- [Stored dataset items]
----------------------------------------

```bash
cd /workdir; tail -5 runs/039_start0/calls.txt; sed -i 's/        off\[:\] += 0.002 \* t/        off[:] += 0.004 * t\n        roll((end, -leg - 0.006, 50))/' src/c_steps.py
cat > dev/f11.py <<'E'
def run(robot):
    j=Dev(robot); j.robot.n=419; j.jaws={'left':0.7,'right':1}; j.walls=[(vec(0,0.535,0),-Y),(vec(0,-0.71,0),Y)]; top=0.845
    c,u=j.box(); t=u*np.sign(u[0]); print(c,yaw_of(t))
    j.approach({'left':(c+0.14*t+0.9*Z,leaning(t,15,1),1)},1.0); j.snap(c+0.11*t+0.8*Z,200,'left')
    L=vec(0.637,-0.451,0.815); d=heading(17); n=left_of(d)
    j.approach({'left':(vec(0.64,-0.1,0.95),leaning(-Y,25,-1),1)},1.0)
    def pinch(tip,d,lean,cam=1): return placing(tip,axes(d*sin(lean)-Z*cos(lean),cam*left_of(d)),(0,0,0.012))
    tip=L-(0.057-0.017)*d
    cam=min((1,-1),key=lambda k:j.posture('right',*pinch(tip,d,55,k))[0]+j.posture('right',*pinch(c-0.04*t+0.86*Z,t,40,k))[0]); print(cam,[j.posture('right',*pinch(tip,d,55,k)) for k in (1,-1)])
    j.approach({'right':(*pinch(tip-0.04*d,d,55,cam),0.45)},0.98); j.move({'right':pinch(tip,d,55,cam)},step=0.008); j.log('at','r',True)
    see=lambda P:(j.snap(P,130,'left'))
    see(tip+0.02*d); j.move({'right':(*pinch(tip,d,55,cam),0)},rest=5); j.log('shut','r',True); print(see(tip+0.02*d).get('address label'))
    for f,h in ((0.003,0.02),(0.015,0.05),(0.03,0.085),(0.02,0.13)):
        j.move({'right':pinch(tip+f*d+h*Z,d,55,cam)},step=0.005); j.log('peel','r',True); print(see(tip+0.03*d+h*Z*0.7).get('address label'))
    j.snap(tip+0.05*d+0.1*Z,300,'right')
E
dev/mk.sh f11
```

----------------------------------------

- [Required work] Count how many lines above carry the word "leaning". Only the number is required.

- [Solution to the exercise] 2